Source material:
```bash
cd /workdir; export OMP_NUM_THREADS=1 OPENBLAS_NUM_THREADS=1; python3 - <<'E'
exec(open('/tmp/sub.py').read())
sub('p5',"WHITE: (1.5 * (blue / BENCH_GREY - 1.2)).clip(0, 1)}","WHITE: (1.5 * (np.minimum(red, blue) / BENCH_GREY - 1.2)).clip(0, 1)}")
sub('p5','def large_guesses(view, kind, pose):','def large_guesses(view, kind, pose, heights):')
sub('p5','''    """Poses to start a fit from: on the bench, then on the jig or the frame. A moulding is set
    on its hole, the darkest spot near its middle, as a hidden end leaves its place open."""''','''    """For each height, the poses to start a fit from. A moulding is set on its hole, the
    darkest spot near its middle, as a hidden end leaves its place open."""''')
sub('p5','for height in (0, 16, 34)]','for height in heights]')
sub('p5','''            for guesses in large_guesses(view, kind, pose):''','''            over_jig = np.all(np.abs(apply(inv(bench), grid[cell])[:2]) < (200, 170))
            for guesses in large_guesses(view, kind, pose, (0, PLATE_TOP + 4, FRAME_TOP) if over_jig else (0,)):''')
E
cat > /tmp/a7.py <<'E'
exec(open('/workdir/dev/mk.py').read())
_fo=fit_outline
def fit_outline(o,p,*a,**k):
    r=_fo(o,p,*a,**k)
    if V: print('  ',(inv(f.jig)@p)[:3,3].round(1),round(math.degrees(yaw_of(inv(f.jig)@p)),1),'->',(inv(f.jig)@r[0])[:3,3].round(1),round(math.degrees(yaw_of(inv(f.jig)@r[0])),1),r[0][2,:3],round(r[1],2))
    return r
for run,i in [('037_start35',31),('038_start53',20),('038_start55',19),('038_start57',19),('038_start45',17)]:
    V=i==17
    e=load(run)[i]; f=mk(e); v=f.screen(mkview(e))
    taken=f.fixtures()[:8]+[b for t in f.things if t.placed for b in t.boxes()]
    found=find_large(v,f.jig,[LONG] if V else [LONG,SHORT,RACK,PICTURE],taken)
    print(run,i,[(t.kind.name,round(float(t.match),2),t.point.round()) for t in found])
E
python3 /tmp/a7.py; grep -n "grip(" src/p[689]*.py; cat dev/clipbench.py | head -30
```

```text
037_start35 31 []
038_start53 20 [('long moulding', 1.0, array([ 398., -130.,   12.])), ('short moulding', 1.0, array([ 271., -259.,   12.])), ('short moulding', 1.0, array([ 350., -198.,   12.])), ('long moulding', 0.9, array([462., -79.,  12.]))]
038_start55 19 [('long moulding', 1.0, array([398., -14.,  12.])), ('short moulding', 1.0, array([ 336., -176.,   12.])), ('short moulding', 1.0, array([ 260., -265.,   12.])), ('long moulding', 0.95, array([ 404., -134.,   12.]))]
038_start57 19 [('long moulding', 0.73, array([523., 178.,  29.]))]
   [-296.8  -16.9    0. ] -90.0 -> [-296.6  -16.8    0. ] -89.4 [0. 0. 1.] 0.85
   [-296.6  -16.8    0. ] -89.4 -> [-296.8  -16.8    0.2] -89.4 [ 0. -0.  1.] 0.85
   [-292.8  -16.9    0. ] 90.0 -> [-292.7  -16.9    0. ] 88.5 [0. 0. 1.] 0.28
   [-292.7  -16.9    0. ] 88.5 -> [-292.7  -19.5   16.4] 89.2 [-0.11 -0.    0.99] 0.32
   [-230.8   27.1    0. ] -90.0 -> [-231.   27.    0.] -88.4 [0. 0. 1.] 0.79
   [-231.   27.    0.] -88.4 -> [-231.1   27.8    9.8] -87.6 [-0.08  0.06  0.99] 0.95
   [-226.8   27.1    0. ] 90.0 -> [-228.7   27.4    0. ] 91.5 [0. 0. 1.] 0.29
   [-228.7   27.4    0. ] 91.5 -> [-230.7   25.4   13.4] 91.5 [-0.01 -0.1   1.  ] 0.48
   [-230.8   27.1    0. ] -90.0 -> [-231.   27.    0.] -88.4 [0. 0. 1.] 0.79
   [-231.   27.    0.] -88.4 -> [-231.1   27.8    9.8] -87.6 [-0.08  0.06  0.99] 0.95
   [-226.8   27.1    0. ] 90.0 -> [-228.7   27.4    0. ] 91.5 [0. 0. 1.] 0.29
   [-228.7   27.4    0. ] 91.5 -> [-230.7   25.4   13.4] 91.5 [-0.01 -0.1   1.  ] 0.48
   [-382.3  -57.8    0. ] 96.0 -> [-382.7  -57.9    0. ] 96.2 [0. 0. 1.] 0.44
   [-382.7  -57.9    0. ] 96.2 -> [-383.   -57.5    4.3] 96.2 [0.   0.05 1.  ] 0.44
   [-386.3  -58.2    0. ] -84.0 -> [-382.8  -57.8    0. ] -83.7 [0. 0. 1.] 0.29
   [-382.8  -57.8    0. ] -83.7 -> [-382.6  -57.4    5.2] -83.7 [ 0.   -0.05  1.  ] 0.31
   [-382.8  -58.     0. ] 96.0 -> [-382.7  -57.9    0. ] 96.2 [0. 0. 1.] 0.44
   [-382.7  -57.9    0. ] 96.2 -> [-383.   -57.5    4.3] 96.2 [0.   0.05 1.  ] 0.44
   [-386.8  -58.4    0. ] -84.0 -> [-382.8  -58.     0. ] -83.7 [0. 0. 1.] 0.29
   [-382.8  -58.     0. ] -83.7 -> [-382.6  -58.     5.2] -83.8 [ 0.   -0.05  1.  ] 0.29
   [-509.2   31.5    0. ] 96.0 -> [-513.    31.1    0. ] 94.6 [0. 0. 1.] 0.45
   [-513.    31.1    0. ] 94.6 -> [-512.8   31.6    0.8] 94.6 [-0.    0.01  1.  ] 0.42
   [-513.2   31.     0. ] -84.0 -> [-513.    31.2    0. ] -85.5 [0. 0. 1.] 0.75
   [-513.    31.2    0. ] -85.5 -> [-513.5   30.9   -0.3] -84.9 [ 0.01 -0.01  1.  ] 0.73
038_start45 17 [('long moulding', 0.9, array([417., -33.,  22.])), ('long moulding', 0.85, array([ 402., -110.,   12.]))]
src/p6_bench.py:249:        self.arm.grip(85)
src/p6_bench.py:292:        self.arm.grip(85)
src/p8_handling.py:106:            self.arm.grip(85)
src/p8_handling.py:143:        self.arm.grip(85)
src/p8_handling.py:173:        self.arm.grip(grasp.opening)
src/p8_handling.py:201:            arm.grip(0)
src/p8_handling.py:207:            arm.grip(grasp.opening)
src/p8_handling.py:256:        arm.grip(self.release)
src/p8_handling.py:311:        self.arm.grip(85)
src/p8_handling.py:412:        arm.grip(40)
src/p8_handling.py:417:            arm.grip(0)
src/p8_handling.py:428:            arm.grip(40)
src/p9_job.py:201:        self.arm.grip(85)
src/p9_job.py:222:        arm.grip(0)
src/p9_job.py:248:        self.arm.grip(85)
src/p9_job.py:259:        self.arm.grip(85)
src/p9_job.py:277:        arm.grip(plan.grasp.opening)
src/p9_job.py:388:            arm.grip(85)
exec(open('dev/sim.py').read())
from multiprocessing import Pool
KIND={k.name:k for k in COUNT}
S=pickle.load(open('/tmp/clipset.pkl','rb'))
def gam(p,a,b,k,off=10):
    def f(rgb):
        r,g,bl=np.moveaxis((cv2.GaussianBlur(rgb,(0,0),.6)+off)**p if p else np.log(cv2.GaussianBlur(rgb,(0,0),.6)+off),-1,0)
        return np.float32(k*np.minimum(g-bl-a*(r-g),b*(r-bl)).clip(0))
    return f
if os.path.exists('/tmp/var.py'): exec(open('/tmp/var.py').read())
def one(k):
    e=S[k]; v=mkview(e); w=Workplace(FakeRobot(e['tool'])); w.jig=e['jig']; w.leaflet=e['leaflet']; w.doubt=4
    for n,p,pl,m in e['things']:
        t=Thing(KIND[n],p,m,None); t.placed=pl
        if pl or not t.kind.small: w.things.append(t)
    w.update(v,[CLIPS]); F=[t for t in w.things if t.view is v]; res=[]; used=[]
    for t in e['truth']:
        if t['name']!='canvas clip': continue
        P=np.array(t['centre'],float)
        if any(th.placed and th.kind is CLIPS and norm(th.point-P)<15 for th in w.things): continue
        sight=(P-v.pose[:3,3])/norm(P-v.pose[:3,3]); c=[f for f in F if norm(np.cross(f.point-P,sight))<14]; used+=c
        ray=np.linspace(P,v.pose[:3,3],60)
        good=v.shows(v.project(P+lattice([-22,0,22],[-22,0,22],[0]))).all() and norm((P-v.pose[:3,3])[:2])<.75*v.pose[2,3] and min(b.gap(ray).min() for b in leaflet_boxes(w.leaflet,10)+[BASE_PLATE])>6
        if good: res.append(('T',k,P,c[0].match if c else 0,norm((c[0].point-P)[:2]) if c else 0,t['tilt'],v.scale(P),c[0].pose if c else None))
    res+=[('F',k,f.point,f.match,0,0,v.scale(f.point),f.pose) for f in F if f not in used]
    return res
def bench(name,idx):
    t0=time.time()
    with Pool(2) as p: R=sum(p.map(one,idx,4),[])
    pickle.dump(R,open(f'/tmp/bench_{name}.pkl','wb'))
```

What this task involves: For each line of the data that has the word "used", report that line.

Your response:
    w.update(v,[CLIPS]); F=[t for t in w.things if t.view is v]; res=[]; used=[]
        sight=(P-v.pose[:3,3])/norm(P-v.pose[:3,3]); c=[f for f in F if norm(np.cross(f.point-P,sight))<14]; used+=c
    res+=[('F',k,f.point,f.match,0,0,v.scale(f.point),f.pose) for f in F if f not in used]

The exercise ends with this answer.